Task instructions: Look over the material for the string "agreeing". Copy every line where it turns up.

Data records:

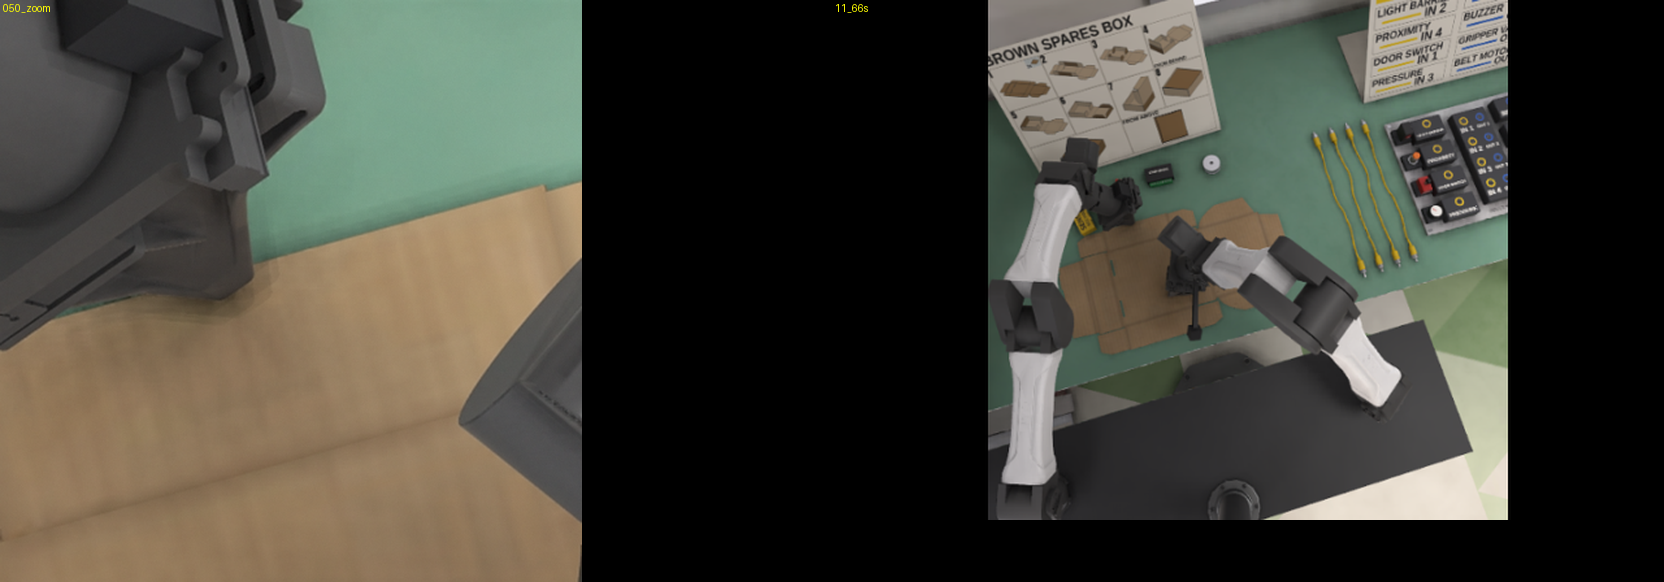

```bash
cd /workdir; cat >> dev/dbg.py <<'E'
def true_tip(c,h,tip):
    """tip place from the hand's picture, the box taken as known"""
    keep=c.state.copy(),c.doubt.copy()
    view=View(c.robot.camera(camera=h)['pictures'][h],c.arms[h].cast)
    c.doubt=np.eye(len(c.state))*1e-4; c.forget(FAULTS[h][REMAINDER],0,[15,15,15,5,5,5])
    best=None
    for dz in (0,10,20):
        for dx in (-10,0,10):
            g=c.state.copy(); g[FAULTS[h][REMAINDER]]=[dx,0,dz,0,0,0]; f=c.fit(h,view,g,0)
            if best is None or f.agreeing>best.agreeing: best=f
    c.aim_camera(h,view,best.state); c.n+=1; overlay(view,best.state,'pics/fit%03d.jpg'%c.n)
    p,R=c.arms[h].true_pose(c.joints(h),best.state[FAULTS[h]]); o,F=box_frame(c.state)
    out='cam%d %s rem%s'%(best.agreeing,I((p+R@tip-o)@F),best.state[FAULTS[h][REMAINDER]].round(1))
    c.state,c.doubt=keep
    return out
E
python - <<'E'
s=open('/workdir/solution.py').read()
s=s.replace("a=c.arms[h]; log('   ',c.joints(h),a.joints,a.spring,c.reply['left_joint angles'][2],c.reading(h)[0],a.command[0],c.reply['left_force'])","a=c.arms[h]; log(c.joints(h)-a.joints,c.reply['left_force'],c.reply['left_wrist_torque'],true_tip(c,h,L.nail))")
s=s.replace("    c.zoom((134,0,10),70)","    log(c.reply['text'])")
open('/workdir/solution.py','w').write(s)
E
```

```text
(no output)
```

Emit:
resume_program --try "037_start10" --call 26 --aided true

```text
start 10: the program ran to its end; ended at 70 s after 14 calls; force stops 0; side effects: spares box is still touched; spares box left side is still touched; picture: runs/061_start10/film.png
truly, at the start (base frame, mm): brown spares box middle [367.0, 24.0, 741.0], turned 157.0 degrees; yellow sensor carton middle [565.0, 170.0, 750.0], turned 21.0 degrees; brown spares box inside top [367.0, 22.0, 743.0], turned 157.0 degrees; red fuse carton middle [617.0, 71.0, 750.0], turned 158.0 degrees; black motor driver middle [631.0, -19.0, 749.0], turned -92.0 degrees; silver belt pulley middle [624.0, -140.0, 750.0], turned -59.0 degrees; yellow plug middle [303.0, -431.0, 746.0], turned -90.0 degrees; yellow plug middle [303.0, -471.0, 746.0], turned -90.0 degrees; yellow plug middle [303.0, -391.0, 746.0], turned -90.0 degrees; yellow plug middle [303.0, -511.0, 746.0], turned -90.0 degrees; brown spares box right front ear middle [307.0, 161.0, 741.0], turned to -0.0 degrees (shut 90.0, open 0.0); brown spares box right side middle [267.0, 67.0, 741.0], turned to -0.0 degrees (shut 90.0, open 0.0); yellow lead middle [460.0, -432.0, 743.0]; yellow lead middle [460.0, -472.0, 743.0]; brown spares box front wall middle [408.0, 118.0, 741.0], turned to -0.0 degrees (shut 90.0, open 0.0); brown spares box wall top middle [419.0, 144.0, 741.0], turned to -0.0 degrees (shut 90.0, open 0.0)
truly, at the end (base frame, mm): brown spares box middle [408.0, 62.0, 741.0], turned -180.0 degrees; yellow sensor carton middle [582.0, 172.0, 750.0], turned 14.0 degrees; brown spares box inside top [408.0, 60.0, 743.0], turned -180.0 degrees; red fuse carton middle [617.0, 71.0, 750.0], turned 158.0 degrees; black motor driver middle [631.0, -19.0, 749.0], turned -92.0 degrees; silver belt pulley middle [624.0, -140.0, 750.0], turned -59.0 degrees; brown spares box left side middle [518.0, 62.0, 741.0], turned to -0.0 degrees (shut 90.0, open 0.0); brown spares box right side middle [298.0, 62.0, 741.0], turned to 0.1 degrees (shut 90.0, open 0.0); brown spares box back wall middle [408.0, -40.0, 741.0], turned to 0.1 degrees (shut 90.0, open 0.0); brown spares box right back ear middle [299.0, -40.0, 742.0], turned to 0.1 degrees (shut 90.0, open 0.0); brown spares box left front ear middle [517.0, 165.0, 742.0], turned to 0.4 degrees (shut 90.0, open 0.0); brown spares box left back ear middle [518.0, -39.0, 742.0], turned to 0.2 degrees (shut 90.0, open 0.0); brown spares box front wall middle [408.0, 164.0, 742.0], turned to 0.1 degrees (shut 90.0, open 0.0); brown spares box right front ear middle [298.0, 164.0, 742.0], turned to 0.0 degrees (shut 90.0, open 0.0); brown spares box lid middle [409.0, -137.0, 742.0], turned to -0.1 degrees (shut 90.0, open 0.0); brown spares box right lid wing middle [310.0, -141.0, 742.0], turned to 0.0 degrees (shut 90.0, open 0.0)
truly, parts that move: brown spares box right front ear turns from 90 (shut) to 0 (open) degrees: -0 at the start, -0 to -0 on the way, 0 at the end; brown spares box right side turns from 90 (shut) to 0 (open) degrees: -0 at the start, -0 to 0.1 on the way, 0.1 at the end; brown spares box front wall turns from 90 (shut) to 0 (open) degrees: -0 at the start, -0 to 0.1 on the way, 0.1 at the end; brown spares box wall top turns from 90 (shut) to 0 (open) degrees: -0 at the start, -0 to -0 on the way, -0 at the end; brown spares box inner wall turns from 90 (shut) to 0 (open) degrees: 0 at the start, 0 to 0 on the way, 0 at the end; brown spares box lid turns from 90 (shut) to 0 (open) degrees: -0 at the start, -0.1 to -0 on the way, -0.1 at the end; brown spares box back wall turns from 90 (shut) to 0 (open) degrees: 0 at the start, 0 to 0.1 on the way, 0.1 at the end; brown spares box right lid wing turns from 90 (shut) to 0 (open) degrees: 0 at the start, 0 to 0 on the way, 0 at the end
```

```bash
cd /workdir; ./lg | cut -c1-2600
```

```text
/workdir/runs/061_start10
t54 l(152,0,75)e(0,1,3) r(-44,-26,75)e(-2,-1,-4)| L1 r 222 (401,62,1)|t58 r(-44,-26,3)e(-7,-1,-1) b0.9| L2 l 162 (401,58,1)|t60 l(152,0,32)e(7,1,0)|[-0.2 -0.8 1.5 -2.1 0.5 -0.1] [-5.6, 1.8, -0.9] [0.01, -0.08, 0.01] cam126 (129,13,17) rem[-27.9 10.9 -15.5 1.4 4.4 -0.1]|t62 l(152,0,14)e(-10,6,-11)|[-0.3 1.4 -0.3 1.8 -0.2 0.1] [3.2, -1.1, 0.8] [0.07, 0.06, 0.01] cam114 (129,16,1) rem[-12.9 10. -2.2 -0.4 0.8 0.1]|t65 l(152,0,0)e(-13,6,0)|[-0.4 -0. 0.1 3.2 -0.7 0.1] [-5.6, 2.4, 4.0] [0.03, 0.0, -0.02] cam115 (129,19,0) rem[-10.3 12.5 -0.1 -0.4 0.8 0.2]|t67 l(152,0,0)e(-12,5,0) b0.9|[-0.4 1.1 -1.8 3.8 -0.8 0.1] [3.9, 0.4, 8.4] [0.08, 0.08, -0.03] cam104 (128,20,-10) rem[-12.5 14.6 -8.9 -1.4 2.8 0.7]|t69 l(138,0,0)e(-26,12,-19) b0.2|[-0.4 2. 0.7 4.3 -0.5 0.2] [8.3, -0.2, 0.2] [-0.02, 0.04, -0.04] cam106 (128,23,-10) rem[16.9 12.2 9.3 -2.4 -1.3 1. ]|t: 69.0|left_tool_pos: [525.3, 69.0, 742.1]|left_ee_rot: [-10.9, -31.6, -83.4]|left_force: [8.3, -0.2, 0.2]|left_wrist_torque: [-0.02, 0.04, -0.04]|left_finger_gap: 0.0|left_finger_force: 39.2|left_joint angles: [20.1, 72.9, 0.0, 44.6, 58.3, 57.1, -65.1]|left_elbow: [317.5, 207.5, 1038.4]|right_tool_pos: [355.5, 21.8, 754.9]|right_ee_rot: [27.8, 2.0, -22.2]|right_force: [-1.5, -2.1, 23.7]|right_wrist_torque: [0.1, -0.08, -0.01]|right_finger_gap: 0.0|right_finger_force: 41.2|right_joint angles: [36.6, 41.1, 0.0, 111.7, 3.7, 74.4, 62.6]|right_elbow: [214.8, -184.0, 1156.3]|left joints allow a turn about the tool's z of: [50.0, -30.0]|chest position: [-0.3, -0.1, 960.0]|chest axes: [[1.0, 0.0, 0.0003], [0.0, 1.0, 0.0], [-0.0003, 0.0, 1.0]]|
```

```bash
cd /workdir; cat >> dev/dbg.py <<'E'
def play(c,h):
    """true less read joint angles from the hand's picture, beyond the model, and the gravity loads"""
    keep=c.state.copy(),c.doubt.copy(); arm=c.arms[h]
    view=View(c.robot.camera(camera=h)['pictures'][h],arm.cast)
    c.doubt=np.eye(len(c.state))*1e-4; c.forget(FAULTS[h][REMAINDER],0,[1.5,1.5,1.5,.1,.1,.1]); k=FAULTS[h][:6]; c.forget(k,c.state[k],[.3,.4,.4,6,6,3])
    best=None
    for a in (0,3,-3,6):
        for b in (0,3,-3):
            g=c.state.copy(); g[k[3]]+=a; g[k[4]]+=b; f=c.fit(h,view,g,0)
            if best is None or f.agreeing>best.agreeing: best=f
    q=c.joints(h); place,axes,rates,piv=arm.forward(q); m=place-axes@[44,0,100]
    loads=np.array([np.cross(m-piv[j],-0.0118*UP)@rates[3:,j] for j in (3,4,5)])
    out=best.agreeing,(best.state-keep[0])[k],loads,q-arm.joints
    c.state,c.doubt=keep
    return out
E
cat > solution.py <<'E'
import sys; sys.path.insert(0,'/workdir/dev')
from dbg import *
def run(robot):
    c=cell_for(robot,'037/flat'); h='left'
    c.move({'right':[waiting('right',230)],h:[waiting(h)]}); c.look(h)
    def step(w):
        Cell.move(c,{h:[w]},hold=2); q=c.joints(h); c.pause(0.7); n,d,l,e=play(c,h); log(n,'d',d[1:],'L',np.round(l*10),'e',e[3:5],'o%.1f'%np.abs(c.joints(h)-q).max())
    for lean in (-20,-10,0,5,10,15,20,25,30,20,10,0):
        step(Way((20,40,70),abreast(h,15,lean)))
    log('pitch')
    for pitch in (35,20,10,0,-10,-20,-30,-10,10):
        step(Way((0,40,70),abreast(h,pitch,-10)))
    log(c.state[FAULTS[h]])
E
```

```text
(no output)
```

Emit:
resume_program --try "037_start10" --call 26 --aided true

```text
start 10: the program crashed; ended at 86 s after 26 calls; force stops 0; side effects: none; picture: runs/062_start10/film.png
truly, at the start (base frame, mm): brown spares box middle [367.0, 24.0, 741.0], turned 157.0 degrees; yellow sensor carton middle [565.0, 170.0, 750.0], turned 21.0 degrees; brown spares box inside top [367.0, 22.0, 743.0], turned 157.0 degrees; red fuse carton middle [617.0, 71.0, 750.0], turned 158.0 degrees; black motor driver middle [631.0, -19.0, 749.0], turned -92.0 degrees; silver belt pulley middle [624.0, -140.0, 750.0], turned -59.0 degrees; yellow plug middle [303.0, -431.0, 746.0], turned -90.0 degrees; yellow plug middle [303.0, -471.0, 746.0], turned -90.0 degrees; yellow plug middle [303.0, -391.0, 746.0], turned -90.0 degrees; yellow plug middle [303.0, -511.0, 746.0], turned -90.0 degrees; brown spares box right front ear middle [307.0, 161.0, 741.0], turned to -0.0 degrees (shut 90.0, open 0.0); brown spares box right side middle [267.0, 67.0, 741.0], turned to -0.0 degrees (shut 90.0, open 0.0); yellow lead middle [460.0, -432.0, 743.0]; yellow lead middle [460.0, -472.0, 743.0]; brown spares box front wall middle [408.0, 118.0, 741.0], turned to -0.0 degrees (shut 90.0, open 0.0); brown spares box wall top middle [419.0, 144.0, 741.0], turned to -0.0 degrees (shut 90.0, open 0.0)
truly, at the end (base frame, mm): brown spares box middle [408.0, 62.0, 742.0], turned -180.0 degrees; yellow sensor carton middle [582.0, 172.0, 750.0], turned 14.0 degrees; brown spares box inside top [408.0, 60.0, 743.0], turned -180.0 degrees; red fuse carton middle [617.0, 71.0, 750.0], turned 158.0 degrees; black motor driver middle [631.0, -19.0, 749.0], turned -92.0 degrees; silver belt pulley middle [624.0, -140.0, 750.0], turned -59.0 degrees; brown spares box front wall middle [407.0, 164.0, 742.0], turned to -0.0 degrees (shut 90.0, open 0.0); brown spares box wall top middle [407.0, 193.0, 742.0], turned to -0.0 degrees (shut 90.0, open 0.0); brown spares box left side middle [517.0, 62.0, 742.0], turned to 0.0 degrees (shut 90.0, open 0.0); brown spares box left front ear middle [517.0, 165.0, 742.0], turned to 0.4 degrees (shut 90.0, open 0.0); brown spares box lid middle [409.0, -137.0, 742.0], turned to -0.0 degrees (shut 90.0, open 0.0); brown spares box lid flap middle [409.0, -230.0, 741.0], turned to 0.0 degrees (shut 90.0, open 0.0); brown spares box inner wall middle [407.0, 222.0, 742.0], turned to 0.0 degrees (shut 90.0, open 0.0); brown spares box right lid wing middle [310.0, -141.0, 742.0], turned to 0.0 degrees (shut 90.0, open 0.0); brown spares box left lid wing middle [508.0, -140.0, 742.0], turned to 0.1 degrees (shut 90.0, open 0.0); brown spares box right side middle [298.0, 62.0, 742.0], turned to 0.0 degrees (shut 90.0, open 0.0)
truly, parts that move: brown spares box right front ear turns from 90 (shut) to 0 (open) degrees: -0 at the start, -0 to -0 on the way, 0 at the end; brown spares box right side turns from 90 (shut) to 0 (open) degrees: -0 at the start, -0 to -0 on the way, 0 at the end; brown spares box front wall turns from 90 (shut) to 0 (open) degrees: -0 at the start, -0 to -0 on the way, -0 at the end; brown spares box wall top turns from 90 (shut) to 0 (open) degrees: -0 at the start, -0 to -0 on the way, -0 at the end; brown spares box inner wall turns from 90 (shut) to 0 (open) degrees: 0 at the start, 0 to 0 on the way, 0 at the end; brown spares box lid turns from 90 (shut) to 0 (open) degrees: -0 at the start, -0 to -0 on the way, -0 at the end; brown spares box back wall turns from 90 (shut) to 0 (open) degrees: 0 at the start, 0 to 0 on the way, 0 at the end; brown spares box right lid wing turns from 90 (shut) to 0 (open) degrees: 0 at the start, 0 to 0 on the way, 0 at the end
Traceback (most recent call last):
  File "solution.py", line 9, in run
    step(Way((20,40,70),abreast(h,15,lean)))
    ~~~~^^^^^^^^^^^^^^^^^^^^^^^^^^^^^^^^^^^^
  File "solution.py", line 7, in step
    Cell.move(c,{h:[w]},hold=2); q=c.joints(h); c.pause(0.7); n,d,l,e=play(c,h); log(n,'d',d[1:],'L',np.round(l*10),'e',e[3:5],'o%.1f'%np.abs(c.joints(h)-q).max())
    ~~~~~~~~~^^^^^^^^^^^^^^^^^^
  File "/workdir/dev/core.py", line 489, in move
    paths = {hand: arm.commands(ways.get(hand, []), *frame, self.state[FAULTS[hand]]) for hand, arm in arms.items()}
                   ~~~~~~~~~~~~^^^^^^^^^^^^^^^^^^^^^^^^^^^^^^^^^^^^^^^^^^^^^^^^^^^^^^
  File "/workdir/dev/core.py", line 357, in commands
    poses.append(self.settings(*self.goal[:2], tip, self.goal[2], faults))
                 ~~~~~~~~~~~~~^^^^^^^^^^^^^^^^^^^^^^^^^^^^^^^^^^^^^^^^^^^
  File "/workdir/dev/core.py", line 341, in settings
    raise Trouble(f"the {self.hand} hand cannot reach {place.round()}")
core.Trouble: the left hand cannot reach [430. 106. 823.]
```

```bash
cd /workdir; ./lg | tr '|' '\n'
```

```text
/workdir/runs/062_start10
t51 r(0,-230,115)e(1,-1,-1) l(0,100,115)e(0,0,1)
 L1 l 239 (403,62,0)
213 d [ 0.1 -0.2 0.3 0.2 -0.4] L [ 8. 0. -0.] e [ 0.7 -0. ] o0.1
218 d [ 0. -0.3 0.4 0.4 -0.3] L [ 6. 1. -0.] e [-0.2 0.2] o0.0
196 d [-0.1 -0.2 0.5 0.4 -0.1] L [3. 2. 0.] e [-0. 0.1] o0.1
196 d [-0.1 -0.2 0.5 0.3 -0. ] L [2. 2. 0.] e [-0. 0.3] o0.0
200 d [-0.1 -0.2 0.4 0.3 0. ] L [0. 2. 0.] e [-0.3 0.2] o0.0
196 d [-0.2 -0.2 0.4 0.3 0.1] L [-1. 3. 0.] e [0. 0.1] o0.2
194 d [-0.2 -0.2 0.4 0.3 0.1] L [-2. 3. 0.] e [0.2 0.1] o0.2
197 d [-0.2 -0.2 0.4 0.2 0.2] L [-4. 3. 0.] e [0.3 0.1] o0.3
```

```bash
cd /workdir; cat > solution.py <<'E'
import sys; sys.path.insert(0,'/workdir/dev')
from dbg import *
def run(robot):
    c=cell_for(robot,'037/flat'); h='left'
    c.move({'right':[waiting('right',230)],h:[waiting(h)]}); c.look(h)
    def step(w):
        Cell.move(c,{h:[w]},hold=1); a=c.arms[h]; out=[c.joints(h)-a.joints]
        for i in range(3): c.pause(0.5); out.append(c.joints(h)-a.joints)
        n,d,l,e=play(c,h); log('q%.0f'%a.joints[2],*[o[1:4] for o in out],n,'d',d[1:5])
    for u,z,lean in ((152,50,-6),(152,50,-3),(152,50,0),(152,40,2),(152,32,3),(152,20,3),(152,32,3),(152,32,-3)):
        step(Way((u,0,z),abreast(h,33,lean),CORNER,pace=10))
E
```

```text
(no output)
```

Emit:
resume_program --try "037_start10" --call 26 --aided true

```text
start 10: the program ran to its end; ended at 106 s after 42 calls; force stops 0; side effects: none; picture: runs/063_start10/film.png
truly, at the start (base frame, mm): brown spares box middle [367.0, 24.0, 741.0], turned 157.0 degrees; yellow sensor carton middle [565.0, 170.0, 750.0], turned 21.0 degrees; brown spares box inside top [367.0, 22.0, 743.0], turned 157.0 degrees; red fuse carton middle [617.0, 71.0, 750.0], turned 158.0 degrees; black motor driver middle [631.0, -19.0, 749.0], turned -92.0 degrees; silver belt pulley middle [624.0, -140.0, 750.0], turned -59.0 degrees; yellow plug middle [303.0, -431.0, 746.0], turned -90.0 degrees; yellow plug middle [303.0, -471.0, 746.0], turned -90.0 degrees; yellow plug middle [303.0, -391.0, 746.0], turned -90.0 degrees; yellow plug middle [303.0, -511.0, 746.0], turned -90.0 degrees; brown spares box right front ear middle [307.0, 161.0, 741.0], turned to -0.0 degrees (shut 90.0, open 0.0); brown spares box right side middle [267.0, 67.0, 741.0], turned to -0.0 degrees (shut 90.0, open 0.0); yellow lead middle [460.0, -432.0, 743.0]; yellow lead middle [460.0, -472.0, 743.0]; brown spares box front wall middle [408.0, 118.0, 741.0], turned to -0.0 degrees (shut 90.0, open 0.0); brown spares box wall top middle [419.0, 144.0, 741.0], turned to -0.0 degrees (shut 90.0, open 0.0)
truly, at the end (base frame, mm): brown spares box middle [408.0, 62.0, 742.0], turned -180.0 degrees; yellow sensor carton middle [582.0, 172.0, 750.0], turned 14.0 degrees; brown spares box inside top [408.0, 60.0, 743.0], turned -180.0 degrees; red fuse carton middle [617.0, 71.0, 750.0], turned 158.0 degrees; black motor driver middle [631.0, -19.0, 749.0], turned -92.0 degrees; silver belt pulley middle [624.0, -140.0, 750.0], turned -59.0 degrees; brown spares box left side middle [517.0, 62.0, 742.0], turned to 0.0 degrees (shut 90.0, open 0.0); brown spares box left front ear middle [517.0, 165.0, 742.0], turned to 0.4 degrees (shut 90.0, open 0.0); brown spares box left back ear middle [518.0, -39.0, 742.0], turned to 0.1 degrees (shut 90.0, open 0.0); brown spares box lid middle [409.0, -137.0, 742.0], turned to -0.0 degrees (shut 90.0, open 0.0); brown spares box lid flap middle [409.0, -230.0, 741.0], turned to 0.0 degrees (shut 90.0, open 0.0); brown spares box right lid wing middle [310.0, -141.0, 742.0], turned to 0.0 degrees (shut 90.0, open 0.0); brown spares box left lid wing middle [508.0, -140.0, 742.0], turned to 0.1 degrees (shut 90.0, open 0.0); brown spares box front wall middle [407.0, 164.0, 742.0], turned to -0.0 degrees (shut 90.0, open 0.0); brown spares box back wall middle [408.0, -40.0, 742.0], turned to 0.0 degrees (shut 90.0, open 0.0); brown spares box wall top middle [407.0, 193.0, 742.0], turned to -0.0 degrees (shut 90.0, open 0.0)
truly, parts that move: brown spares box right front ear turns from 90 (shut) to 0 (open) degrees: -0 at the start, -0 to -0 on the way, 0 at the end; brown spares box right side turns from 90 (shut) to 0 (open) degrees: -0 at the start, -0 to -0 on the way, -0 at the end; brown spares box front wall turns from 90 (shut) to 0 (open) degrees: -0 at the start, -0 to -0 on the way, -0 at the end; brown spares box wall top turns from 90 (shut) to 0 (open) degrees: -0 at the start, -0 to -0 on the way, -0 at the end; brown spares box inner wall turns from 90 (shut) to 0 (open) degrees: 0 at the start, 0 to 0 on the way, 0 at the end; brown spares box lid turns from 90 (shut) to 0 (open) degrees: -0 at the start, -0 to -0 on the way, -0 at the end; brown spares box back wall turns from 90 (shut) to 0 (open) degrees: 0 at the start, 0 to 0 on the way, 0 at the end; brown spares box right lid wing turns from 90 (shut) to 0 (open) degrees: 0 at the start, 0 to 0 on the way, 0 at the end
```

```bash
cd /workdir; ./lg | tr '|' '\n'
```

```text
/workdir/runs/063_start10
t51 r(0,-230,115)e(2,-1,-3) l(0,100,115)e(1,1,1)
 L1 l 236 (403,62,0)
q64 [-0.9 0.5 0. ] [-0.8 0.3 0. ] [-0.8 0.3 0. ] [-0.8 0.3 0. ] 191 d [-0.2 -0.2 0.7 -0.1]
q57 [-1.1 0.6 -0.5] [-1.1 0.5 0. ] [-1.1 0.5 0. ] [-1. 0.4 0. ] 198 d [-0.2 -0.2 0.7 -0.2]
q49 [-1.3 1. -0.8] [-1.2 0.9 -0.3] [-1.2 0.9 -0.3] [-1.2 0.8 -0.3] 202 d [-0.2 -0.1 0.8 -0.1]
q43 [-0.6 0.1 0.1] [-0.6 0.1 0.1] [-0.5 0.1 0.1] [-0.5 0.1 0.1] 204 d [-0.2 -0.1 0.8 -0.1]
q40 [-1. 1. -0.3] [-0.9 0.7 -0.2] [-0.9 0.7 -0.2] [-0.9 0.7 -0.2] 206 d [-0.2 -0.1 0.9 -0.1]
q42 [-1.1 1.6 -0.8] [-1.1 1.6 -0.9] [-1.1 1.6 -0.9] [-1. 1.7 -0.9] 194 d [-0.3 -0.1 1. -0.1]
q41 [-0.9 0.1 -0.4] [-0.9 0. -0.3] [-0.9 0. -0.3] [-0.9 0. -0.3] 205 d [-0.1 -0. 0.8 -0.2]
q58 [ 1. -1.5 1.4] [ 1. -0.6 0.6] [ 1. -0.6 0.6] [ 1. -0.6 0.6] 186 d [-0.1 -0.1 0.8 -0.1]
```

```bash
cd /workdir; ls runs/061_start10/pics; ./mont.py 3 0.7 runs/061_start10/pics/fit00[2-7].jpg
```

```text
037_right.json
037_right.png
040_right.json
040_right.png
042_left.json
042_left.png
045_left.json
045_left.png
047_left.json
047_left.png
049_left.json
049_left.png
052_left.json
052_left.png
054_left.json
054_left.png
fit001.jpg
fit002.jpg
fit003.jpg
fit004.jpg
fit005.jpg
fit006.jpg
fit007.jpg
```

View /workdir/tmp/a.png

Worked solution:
            if best is None or f.agreeing>best.agreeing: best=f
    out='cam%d %s rem%s'%(best.agreeing,I((p+R@tip-o)@F),best.state[FAULTS[h][REMAINDER]].round(1))
            if best is None or f.agreeing>best.agreeing: best=f
    out=best.agreeing,(best.state-keep[0])[k],loads,q-arm.joints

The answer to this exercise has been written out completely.